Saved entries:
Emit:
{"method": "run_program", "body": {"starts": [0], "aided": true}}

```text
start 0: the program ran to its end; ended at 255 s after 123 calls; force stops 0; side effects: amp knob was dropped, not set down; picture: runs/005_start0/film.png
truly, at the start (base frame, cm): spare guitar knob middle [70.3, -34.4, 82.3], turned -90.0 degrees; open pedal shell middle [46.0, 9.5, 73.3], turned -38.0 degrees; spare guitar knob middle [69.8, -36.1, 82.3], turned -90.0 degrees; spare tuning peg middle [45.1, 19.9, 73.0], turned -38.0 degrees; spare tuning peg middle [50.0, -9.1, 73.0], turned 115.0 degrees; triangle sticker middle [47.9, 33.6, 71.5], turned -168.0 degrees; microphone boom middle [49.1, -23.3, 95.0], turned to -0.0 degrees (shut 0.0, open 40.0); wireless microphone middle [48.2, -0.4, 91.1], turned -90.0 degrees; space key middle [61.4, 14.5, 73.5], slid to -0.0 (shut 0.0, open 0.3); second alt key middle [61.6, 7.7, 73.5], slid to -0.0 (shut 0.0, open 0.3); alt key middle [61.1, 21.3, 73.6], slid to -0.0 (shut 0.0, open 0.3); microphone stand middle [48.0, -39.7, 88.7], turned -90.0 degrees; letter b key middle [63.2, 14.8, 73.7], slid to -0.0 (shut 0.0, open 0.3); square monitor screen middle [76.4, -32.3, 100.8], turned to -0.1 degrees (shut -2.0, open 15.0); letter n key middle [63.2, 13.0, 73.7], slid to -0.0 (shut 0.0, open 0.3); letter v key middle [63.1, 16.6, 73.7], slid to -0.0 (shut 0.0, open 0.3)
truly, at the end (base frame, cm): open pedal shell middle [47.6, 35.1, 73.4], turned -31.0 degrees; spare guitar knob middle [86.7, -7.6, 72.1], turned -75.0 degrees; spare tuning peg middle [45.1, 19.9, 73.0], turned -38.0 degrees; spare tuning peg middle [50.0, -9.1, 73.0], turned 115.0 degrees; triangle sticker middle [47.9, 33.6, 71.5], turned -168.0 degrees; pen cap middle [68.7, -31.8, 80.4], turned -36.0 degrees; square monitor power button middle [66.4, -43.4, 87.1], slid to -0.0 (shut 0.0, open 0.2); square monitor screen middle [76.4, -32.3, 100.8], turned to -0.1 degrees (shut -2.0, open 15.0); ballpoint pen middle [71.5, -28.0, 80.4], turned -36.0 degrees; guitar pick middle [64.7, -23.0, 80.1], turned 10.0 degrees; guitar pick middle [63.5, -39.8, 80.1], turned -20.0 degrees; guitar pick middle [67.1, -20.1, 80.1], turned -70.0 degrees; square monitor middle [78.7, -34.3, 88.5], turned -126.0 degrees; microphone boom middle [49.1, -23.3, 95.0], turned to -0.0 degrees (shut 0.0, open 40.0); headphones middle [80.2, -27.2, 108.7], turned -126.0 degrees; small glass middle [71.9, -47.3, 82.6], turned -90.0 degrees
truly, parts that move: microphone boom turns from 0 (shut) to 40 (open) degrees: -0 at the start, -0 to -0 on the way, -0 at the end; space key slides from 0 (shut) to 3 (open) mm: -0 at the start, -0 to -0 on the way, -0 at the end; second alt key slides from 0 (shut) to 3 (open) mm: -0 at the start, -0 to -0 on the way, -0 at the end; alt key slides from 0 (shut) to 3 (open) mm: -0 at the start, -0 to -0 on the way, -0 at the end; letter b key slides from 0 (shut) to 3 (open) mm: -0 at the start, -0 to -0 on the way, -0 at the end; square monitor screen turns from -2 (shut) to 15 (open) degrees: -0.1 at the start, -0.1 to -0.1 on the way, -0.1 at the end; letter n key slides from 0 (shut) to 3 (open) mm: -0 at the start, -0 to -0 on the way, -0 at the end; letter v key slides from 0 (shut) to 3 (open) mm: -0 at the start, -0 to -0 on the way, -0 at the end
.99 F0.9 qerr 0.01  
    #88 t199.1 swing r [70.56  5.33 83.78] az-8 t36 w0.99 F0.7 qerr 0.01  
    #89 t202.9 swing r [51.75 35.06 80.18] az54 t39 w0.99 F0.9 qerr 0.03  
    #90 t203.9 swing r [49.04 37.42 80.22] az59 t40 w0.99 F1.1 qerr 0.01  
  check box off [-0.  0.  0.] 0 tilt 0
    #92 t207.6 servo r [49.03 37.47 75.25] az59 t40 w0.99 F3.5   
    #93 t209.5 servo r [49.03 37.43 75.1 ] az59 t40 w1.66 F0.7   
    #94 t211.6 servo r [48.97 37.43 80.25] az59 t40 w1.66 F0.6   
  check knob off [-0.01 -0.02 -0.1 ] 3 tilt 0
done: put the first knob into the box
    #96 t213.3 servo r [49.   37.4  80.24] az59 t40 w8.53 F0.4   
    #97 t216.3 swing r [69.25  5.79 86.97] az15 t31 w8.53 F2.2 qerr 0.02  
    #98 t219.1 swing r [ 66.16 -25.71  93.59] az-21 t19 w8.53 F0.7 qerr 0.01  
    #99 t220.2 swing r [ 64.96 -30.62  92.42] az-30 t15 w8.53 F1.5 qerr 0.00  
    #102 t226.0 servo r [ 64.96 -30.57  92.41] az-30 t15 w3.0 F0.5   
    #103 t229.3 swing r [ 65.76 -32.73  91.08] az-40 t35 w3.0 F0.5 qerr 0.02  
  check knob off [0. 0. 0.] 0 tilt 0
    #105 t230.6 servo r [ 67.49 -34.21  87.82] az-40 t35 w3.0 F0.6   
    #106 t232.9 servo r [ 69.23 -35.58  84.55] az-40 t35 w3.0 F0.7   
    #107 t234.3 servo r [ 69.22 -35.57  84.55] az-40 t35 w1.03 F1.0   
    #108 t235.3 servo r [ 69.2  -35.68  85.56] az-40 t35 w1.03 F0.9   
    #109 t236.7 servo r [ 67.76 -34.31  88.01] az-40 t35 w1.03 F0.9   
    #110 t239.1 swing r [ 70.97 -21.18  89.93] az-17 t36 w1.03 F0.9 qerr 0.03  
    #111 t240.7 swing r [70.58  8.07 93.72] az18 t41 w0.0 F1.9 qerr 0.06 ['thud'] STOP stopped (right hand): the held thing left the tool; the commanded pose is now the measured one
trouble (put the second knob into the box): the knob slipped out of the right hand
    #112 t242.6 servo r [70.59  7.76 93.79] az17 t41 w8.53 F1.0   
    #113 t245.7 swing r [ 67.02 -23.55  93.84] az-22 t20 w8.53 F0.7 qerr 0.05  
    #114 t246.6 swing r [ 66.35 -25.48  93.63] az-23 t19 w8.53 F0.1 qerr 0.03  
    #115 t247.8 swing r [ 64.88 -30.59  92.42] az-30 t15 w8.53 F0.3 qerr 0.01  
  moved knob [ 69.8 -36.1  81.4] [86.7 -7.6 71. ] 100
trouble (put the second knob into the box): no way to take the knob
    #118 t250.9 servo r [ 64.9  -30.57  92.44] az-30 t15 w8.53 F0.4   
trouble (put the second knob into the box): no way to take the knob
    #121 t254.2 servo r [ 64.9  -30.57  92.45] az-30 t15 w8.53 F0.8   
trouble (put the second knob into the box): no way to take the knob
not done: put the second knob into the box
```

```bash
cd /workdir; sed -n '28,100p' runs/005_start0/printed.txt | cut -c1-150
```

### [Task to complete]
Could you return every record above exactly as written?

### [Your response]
Emit:
{"method": "run_program", "body": {"starts": [0], "aided": true}}

```text
start 0: the program ran to its end; ended at 255 s after 123 calls; force stops 0; side effects: amp knob was dropped, not set down; picture: runs/005_start0/film.png
truly, at the start (base frame, cm): spare guitar knob middle [70.3, -34.4, 82.3], turned -90.0 degrees; open pedal shell middle [46.0, 9.5, 73.3], turned -38.0 degrees; spare guitar knob middle [69.8, -36.1, 82.3], turned -90.0 degrees; spare tuning peg middle [45.1, 19.9, 73.0], turned -38.0 degrees; spare tuning peg middle [50.0, -9.1, 73.0], turned 115.0 degrees; triangle sticker middle [47.9, 33.6, 71.5], turned -168.0 degrees; microphone boom middle [49.1, -23.3, 95.0], turned to -0.0 degrees (shut 0.0, open 40.0); wireless microphone middle [48.2, -0.4, 91.1], turned -90.0 degrees; space key middle [61.4, 14.5, 73.5], slid to -0.0 (shut 0.0, open 0.3); second alt key middle [61.6, 7.7, 73.5], slid to -0.0 (shut 0.0, open 0.3); alt key middle [61.1, 21.3, 73.6], slid to -0.0 (shut 0.0, open 0.3); microphone stand middle [48.0, -39.7, 88.7], turned -90.0 degrees; letter b key middle [63.2, 14.8, 73.7], slid to -0.0 (shut 0.0, open 0.3); square monitor screen middle [76.4, -32.3, 100.8], turned to -0.1 degrees (shut -2.0, open 15.0); letter n key middle [63.2, 13.0, 73.7], slid to -0.0 (shut 0.0, open 0.3); letter v key middle [63.1, 16.6, 73.7], slid to -0.0 (shut 0.0, open 0.3)
truly, at the end (base frame, cm): open pedal shell middle [47.6, 35.1, 73.4], turned -31.0 degrees; spare guitar knob middle [86.7, -7.6, 72.1], turned -75.0 degrees; spare tuning peg middle [45.1, 19.9, 73.0], turned -38.0 degrees; spare tuning peg middle [50.0, -9.1, 73.0], turned 115.0 degrees; triangle sticker middle [47.9, 33.6, 71.5], turned -168.0 degrees; pen cap middle [68.7, -31.8, 80.4], turned -36.0 degrees; square monitor power button middle [66.4, -43.4, 87.1], slid to -0.0 (shut 0.0, open 0.2); square monitor screen middle [76.4, -32.3, 100.8], turned to -0.1 degrees (shut -2.0, open 15.0); ballpoint pen middle [71.5, -28.0, 80.4], turned -36.0 degrees; guitar pick middle [64.7, -23.0, 80.1], turned 10.0 degrees; guitar pick middle [63.5, -39.8, 80.1], turned -20.0 degrees; guitar pick middle [67.1, -20.1, 80.1], turned -70.0 degrees; square monitor middle [78.7, -34.3, 88.5], turned -126.0 degrees; microphone boom middle [49.1, -23.3, 95.0], turned to -0.0 degrees (shut 0.0, open 40.0); headphones middle [80.2, -27.2, 108.7], turned -126.0 degrees; small glass middle [71.9, -47.3, 82.6], turned -90.0 degrees
truly, parts that move: microphone boom turns from 0 (shut) to 40 (open) degrees: -0 at the start, -0 to -0 on the way, -0 at the end; space key slides from 0 (shut) to 3 (open) mm: -0 at the start, -0 to -0 on the way, -0 at the end; second alt key slides from 0 (shut) to 3 (open) mm: -0 at the start, -0 to -0 on the way, -0 at the end; alt key slides from 0 (shut) to 3 (open) mm: -0 at the start, -0 to -0 on the way, -0 at the end; letter b key slides from 0 (shut) to 3 (open) mm: -0 at the start, -0 to -0 on the way, -0 at the end; square monitor screen turns from -2 (shut) to 15 (open) degrees: -0.1 at the start, -0.1 to -0.1 on the way, -0.1 at the end; letter n key slides from 0 (shut) to 3 (open) mm: -0 at the start, -0 to -0 on the way, -0 at the end; letter v key slides from 0 (shut) to 3 (open) mm: -0 at the start, -0 to -0 on the way, -0 at the end
.99 F0.9 qerr 0.01  
    #88 t199.1 swing r [70.56  5.33 83.78] az-8 t36 w0.99 F0.7 qerr 0.01  
    #89 t202.9 swing r [51.75 35.06 80.18] az54 t39 w0.99 F0.9 qerr 0.03  
    #90 t203.9 swing r [49.04 37.42 80.22] az59 t40 w0.99 F1.1 qerr 0.01  
  check box off [-0.  0.  0.] 0 tilt 0
    #92 t207.6 servo r [49.03 37.47 75.25] az59 t40 w0.99 F3.5   
    #93 t209.5 servo r [49.03 37.43 75.1 ] az59 t40 w1.66 F0.7   
    #94 t211.6 servo r [48.97 37.43 80.25] az59 t40 w1.66 F0.6   
  check knob off [-0.01 -0.02 -0.1 ] 3 tilt 0
done: put the first knob into the box
    #96 t213.3 servo r [49.   37.4  80.24] az59 t40 w8.53 F0.4   
    #97 t216.3 swing r [69.25  5.79 86.97] az15 t31 w8.53 F2.2 qerr 0.02  
    #98 t219.1 swing r [ 66.16 -25.71  93.59] az-21 t19 w8.53 F0.7 qerr 0.01  
    #99 t220.2 swing r [ 64.96 -30.62  92.42] az-30 t15 w8.53 F1.5 qerr 0.00  
    #102 t226.0 servo r [ 64.96 -30.57  92.41] az-30 t15 w3.0 F0.5   
    #103 t229.3 swing r [ 65.76 -32.73  91.08] az-40 t35 w3.0 F0.5 qerr 0.02  
  check knob off [0. 0. 0.] 0 tilt 0
    #105 t230.6 servo r [ 67.49 -34.21  87.82] az-40 t35 w3.0 F0.6   
    #106 t232.9 servo r [ 69.23 -35.58  84.55] az-40 t35 w3.0 F0.7   
    #107 t234.3 servo r [ 69.22 -35.57  84.55] az-40 t35 w1.03 F1.0   
    #108 t235.3 servo r [ 69.2  -35.68  85.56] az-40 t35 w1.03 F0.9   
    #109 t236.7 servo r [ 67.76 -34.31  88.01] az-40 t35 w1.03 F0.9   
    #110 t239.1 swing r [ 70.97 -21.18  89.93] az-17 t36 w1.03 F0.9 qerr 0.03  
    #111 t240.7 swing r [70.58  8.07 93.72] az18 t41 w0.0 F1.9 qerr 0.06 ['thud'] STOP stopped (right hand): the held thing left the tool; the commanded pose is now the measured one
trouble (put the second knob into the box): the knob slipped out of the right hand
    #112 t242.6 servo r [70.59  7.76 93.79] az17 t41 w8.53 F1.0   
    #113 t245.7 swing r [ 67.02 -23.55  93.84] az-22 t20 w8.53 F0.7 qerr 0.05  
    #114 t246.6 swing r [ 66.35 -25.48  93.63] az-23 t19 w8.53 F0.1 qerr 0.03  
    #115 t247.8 swing r [ 64.88 -30.59  92.42] az-30 t15 w8.53 F0.3 qerr 0.01  
  moved knob [ 69.8 -36.1  81.4] [86.7 -7.6 71. ] 100
trouble (put the second knob into the box): no way to take the knob
    #118 t250.9 servo r [ 64.9  -30.57  92.44] az-30 t15 w8.53 F0.4   
trouble (put the second knob into the box): no way to take the knob
    #121 t254.2 servo r [ 64.9  -30.57  92.45] az-30 t15 w8.53 F0.8   
trouble (put the second knob into the box): no way to take the knob
not done: put the second knob into the box
```

```bash
cd /workdir; sed -n '28,100p' runs/005_start0/printed.txt | cut -c1-150
```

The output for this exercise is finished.